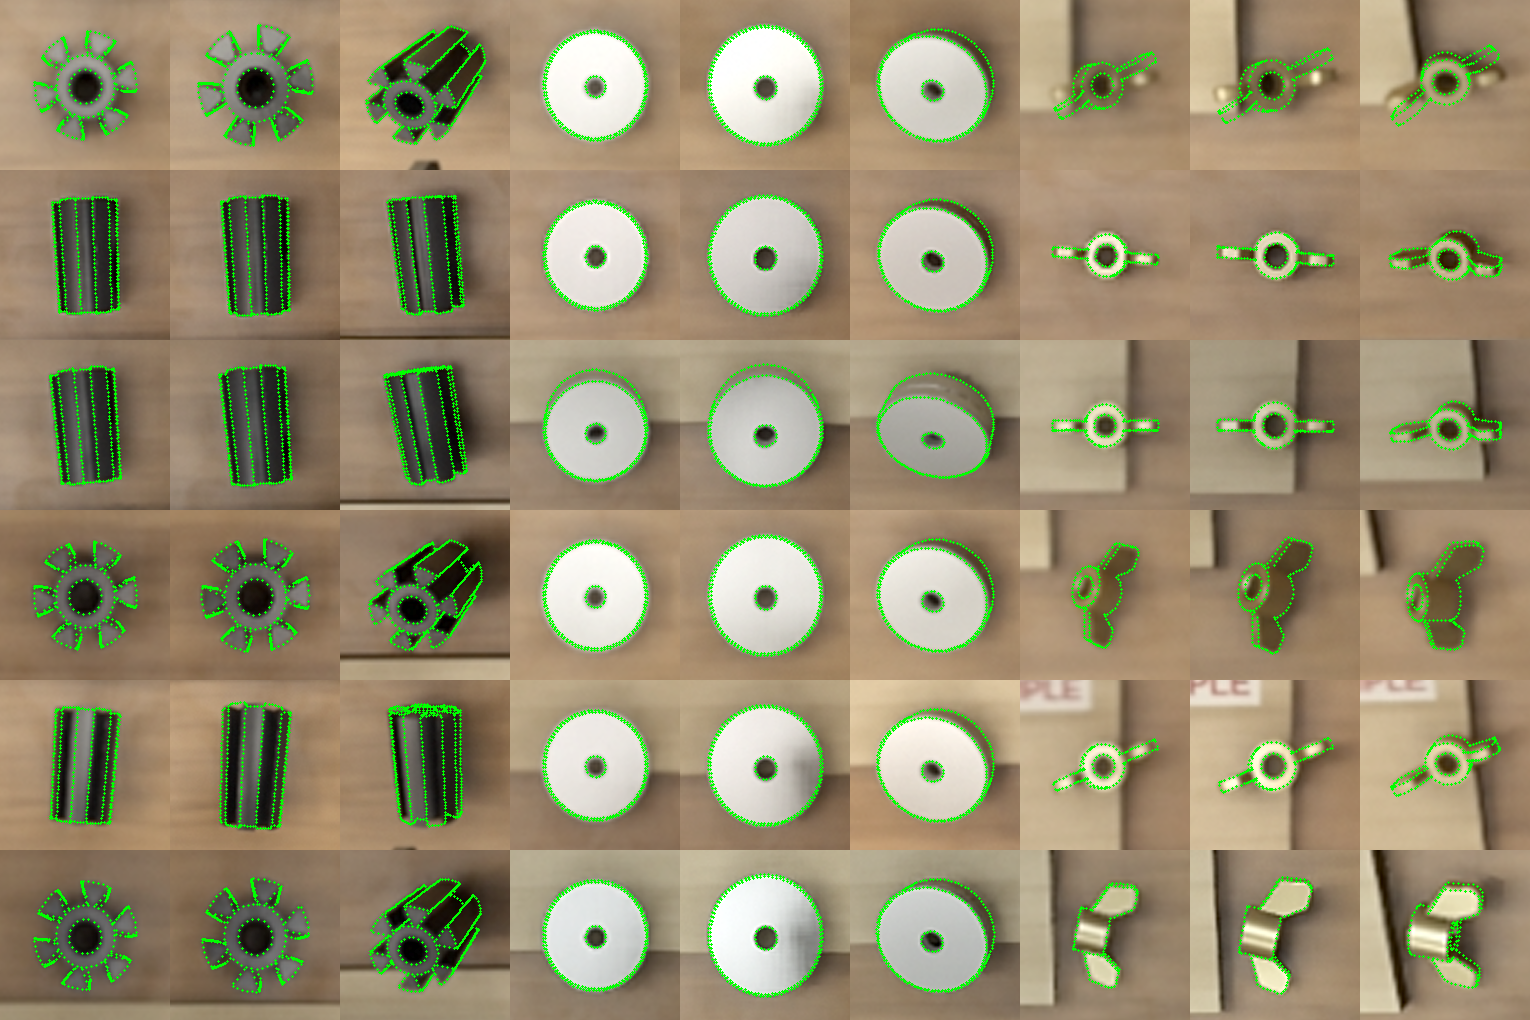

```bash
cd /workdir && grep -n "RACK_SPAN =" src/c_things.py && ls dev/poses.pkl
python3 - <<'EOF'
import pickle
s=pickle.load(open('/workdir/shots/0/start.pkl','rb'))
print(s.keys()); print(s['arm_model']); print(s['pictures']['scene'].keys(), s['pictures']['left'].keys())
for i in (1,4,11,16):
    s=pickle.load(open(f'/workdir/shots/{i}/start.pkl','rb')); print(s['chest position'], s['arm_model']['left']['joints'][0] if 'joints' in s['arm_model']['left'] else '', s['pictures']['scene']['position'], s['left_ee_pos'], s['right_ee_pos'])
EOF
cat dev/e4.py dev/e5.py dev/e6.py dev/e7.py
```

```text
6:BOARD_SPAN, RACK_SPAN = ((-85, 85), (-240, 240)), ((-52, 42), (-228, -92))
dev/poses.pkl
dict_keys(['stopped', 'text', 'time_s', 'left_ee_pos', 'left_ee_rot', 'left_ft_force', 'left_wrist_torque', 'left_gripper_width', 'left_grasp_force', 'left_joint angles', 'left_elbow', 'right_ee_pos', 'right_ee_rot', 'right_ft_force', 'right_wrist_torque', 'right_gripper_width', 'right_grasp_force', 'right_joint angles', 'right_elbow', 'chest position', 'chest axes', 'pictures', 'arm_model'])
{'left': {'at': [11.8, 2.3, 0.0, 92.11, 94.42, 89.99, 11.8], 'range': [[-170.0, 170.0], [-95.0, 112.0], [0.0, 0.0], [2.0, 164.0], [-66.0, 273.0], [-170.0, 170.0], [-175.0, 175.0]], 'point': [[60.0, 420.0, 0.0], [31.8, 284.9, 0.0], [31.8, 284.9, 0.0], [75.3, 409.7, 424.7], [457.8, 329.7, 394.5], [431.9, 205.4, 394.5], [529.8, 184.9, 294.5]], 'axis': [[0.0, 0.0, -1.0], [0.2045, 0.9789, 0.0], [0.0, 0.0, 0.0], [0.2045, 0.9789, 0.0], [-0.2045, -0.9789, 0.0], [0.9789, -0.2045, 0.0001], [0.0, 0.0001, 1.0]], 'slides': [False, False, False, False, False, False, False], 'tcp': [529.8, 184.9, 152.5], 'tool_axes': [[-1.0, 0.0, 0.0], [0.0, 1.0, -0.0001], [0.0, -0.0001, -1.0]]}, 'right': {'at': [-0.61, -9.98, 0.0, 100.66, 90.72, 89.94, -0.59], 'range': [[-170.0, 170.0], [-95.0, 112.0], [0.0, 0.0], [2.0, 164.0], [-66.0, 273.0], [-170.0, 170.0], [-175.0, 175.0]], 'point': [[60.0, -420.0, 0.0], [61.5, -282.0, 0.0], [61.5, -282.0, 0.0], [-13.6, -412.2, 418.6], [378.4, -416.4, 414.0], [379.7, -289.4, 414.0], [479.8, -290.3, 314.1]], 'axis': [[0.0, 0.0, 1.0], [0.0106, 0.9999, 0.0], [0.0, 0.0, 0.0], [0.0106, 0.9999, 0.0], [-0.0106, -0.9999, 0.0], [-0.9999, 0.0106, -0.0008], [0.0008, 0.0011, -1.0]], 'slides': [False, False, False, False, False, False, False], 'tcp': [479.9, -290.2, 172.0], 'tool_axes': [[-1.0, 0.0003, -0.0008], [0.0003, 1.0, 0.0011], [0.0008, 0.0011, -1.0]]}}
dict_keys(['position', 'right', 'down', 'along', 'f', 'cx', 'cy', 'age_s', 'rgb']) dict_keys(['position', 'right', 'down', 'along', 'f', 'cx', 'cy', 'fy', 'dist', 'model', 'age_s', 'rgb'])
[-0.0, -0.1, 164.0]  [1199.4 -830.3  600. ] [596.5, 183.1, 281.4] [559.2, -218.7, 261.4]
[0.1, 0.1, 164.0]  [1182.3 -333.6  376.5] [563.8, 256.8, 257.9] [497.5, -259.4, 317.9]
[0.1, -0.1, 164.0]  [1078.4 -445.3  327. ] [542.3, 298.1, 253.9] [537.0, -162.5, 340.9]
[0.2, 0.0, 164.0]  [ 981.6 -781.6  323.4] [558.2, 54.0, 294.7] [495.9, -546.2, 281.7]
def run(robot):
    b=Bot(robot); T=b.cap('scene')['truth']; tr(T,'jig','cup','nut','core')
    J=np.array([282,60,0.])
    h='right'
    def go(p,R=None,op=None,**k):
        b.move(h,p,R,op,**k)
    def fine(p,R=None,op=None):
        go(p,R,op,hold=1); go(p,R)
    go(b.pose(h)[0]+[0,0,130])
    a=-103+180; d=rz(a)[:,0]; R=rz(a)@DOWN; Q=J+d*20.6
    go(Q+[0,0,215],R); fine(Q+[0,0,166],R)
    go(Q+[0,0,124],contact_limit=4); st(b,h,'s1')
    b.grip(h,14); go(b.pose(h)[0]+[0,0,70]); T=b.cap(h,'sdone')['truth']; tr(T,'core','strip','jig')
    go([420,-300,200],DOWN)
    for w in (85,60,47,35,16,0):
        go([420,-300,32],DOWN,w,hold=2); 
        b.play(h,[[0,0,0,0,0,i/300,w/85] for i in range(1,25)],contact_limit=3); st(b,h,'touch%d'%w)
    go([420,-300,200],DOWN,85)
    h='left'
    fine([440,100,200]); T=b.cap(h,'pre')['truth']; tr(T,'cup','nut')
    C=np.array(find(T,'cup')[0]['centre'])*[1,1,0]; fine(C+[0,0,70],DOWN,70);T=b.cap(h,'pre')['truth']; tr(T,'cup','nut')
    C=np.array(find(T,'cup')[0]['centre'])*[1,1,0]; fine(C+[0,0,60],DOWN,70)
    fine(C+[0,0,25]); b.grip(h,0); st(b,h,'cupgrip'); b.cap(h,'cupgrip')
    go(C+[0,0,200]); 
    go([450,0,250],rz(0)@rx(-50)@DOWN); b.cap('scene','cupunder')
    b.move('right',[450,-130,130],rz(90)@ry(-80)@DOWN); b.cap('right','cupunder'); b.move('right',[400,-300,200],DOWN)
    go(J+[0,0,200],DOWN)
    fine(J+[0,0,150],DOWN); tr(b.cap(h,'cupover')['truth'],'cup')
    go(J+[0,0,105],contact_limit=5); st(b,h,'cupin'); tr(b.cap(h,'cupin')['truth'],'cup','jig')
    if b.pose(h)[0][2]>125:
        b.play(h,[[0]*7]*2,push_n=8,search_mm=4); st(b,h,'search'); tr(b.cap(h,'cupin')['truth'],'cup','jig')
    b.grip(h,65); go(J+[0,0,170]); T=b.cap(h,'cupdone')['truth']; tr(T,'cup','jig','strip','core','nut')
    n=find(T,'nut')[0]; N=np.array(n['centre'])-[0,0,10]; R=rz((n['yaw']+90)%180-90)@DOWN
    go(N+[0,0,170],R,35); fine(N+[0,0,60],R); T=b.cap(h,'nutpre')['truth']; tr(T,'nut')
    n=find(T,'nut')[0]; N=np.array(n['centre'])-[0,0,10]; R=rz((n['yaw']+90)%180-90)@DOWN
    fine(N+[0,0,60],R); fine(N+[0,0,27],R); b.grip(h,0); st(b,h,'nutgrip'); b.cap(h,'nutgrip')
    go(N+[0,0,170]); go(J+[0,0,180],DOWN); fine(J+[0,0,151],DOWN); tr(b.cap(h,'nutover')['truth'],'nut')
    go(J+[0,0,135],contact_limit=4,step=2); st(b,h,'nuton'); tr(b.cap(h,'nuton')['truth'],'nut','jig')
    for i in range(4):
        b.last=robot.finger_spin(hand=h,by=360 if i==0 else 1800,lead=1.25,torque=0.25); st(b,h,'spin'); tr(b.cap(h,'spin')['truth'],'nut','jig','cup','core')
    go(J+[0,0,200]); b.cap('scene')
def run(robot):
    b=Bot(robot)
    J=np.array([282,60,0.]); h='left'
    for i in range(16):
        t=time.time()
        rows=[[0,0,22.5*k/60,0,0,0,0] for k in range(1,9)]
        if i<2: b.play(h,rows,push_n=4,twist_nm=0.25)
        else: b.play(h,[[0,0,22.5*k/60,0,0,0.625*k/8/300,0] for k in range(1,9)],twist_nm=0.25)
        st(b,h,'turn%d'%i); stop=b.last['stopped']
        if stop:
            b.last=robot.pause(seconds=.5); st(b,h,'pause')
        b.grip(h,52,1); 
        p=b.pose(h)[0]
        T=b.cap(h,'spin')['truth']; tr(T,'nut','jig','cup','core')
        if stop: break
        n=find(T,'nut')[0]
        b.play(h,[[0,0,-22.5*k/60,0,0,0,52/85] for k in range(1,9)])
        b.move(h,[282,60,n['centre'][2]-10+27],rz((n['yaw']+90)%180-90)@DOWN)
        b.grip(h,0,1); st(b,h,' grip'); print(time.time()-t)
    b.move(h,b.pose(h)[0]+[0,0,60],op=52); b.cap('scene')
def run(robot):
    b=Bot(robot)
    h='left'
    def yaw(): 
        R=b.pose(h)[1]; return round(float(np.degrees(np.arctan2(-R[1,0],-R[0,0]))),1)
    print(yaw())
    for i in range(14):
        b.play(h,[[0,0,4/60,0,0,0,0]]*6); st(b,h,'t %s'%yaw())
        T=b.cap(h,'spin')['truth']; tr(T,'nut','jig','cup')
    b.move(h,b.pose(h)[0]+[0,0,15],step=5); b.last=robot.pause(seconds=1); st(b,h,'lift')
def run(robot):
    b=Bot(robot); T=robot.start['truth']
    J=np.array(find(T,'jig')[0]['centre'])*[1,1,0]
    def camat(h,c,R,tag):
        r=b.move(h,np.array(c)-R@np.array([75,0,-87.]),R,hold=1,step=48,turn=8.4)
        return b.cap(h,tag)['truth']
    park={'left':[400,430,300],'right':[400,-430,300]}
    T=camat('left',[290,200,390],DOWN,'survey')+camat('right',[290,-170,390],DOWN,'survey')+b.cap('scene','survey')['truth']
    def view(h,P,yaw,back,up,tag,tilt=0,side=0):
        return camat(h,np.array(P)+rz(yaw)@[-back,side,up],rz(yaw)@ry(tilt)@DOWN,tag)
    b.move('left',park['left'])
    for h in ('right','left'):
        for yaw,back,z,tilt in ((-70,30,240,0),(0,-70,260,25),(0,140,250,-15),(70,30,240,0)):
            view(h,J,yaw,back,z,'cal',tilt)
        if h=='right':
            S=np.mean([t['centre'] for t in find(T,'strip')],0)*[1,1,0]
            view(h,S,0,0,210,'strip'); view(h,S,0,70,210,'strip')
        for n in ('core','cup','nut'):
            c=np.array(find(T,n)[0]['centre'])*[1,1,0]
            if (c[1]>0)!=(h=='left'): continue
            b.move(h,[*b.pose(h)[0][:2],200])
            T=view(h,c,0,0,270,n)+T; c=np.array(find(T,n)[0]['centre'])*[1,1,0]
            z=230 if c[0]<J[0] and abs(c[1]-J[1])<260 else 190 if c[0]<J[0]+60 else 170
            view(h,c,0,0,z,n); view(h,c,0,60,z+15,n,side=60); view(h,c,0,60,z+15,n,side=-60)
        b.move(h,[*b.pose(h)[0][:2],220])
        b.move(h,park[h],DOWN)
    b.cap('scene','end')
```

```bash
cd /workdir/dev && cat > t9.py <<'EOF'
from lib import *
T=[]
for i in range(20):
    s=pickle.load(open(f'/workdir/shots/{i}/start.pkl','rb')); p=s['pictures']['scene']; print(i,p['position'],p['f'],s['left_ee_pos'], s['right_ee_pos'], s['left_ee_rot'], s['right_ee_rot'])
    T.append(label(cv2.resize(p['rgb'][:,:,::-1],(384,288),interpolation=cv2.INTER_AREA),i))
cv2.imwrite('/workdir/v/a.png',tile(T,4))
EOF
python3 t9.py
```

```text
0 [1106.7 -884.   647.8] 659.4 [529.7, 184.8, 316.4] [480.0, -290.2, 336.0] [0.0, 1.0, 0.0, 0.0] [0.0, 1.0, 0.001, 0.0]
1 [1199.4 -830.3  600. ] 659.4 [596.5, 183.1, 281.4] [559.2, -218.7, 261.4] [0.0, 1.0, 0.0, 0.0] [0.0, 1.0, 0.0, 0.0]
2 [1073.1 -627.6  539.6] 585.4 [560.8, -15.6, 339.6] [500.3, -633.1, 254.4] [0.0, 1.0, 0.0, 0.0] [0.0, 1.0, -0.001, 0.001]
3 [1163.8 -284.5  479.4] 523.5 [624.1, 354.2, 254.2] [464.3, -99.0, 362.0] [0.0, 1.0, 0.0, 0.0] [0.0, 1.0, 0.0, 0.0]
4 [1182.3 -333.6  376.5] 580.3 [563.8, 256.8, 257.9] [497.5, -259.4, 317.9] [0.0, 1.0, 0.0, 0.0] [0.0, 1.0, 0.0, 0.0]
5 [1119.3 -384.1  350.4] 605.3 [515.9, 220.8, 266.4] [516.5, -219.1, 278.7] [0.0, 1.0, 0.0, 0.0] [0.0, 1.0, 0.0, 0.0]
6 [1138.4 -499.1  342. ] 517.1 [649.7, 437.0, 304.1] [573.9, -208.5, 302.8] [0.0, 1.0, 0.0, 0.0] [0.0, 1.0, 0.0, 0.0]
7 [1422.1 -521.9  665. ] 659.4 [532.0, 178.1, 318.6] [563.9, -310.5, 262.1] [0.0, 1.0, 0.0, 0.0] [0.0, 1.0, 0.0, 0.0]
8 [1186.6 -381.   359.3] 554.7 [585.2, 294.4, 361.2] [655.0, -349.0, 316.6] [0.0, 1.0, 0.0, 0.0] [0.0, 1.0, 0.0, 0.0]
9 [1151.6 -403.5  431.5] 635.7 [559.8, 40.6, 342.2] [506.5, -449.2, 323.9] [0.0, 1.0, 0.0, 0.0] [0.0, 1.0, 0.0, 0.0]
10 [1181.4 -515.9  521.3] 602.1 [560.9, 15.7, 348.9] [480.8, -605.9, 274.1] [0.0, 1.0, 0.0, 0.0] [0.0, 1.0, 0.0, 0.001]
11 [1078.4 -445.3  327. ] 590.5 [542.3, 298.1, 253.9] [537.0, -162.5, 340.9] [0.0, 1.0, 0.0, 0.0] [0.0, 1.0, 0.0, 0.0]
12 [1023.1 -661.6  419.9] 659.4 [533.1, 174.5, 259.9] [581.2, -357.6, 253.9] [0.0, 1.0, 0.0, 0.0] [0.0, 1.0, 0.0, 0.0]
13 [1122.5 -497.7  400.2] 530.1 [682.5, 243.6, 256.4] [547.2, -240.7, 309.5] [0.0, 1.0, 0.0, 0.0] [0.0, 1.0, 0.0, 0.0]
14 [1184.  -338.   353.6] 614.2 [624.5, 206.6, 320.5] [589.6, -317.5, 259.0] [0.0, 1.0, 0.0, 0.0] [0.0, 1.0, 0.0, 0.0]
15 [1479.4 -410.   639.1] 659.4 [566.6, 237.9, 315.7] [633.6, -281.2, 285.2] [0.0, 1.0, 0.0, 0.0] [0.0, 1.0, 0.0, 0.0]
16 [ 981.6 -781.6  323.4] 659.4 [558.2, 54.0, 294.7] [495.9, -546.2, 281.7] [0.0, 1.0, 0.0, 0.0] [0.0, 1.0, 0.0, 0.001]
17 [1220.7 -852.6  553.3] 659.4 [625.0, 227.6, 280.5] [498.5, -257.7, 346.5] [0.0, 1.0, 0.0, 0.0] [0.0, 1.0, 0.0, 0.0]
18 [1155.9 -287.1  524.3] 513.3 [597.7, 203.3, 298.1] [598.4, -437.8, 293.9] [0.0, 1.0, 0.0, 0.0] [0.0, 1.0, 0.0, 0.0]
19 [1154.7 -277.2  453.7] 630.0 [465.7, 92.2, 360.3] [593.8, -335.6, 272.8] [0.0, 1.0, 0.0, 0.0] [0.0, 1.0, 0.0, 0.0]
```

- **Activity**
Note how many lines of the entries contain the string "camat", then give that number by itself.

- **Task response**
3